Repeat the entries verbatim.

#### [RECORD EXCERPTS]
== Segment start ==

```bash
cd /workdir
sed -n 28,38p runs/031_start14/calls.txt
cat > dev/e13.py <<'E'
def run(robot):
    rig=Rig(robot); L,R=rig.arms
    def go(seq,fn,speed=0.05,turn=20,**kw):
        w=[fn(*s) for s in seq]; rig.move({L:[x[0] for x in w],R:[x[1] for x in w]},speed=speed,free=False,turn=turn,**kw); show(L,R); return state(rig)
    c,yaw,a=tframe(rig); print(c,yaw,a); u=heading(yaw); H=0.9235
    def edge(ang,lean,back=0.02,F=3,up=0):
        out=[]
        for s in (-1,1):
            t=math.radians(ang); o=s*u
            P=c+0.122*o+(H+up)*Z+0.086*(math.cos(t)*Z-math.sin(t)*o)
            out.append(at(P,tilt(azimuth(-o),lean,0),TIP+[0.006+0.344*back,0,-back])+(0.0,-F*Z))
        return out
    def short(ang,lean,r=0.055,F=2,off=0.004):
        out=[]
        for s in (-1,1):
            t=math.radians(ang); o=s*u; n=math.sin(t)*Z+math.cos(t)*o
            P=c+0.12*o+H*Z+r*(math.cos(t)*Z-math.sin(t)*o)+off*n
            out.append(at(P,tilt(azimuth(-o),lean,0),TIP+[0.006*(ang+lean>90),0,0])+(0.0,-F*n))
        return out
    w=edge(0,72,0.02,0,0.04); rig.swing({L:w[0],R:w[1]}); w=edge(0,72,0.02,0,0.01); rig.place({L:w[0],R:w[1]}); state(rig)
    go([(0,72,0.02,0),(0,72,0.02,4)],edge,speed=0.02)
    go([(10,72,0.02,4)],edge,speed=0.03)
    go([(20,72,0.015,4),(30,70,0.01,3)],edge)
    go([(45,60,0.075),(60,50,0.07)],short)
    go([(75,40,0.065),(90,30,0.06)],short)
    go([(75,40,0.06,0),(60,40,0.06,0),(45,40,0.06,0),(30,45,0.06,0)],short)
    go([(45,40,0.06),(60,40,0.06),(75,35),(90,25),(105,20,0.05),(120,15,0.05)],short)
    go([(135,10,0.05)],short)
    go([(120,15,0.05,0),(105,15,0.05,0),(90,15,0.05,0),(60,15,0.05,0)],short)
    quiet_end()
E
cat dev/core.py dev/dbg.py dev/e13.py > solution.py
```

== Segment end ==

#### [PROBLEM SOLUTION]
```bash
cd /workdir
sed -n 28,38p runs/031_start14/calls.txt
cat > dev/e13.py <<'E'
def run(robot):
    rig=Rig(robot); L,R=rig.arms
    def go(seq,fn,speed=0.05,turn=20,**kw):
        w=[fn(*s) for s in seq]; rig.move({L:[x[0] for x in w],R:[x[1] for x in w]},speed=speed,free=False,turn=turn,**kw); show(L,R); return state(rig)
    c,yaw,a=tframe(rig); print(c,yaw,a); u=heading(yaw); H=0.9235
    def edge(ang,lean,back=0.02,F=3,up=0):
        out=[]
        for s in (-1,1):
            t=math.radians(ang); o=s*u
            P=c+0.122*o+(H+up)*Z+0.086*(math.cos(t)*Z-math.sin(t)*o)
            out.append(at(P,tilt(azimuth(-o),lean,0),TIP+[0.006+0.344*back,0,-back])+(0.0,-F*Z))
        return out
    def short(ang,lean,r=0.055,F=2,off=0.004):
        out=[]
        for s in (-1,1):
            t=math.radians(ang); o=s*u; n=math.sin(t)*Z+math.cos(t)*o
            P=c+0.12*o+H*Z+r*(math.cos(t)*Z-math.sin(t)*o)+off*n
            out.append(at(P,tilt(azimuth(-o),lean,0),TIP+[0.006*(ang+lean>90),0,0])+(0.0,-F*n))
        return out
    w=edge(0,72,0.02,0,0.04); rig.swing({L:w[0],R:w[1]}); w=edge(0,72,0.02,0,0.01); rig.place({L:w[0],R:w[1]}); state(rig)
    go([(0,72,0.02,0),(0,72,0.02,4)],edge,speed=0.02)
    go([(10,72,0.02,4)],edge,speed=0.03)
    go([(20,72,0.015,4),(30,70,0.01,3)],edge)
    go([(45,60,0.075),(60,50,0.07)],short)
    go([(75,40,0.065),(90,30,0.06)],short)
    go([(75,40,0.06,0),(60,40,0.06,0),(45,40,0.06,0),(30,45,0.06,0)],short)
    go([(45,40,0.06),(60,40,0.06),(75,35),(90,25),(105,20,0.05),(120,15,0.05)],short)
    go([(135,10,0.05)],short)
    go([(120,15,0.05,0),(105,15,0.05,0),(90,15,0.05,0),(60,15,0.05,0)],short)
    quiet_end()
E
cat dev/core.py dev/dbg.py dev/e13.py > solution.py
```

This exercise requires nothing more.